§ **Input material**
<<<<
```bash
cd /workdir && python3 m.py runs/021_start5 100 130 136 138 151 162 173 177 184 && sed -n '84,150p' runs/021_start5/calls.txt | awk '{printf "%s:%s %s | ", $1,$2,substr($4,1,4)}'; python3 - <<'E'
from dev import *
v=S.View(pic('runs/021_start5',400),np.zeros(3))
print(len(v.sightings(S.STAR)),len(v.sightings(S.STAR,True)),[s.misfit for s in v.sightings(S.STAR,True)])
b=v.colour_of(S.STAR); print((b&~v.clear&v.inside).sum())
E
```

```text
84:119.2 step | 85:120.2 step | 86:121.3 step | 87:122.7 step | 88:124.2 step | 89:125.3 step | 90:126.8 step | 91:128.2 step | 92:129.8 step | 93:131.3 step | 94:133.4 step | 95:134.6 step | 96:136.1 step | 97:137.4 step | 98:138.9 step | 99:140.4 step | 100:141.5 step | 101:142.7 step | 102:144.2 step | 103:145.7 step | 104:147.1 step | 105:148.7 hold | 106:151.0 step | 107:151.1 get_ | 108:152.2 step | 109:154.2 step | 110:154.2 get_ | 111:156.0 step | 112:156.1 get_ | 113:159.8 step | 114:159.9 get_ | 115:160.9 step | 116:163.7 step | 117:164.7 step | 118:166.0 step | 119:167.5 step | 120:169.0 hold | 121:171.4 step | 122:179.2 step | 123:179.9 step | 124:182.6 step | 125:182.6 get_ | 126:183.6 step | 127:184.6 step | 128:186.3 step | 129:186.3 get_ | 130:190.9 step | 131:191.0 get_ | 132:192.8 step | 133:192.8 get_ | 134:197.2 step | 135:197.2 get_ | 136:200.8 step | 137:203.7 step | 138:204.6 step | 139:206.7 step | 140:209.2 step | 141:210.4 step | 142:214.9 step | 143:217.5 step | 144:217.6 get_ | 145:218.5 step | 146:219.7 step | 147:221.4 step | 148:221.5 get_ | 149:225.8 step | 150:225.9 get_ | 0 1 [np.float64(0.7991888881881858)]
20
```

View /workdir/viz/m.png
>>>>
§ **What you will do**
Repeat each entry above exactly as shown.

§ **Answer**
```bash
cd /workdir && python3 m.py runs/021_start5 100 130 136 138 151 162 173 177 184 && sed -n '84,150p' runs/021_start5/calls.txt | awk '{printf "%s:%s %s | ", $1,$2,substr($4,1,4)}'; python3 - <<'E'
from dev import *
v=S.View(pic('runs/021_start5',400),np.zeros(3))
print(len(v.sightings(S.STAR)),len(v.sightings(S.STAR,True)),[s.misfit for s in v.sightings(S.STAR,True)])
b=v.colour_of(S.STAR); print((b&~v.clear&v.inside).sum())
E
```

```text
84:119.2 step | 85:120.2 step | 86:121.3 step | 87:122.7 step | 88:124.2 step | 89:125.3 step | 90:126.8 step | 91:128.2 step | 92:129.8 step | 93:131.3 step | 94:133.4 step | 95:134.6 step | 96:136.1 step | 97:137.4 step | 98:138.9 step | 99:140.4 step | 100:141.5 step | 101:142.7 step | 102:144.2 step | 103:145.7 step | 104:147.1 step | 105:148.7 hold | 106:151.0 step | 107:151.1 get_ | 108:152.2 step | 109:154.2 step | 110:154.2 get_ | 111:156.0 step | 112:156.1 get_ | 113:159.8 step | 114:159.9 get_ | 115:160.9 step | 116:163.7 step | 117:164.7 step | 118:166.0 step | 119:167.5 step | 120:169.0 hold | 121:171.4 step | 122:179.2 step | 123:179.9 step | 124:182.6 step | 125:182.6 get_ | 126:183.6 step | 127:184.6 step | 128:186.3 step | 129:186.3 get_ | 130:190.9 step | 131:191.0 get_ | 132:192.8 step | 133:192.8 get_ | 134:197.2 step | 135:197.2 get_ | 136:200.8 step | 137:203.7 step | 138:204.6 step | 139:206.7 step | 140:209.2 step | 141:210.4 step | 142:214.9 step | 143:217.5 step | 144:217.6 get_ | 145:218.5 step | 146:219.7 step | 147:221.4 step | 148:221.5 get_ | 149:225.8 step | 150:225.9 get_ | 0 1 [np.float64(0.7991888881881858)]
20
```

View /workdir/viz/m.png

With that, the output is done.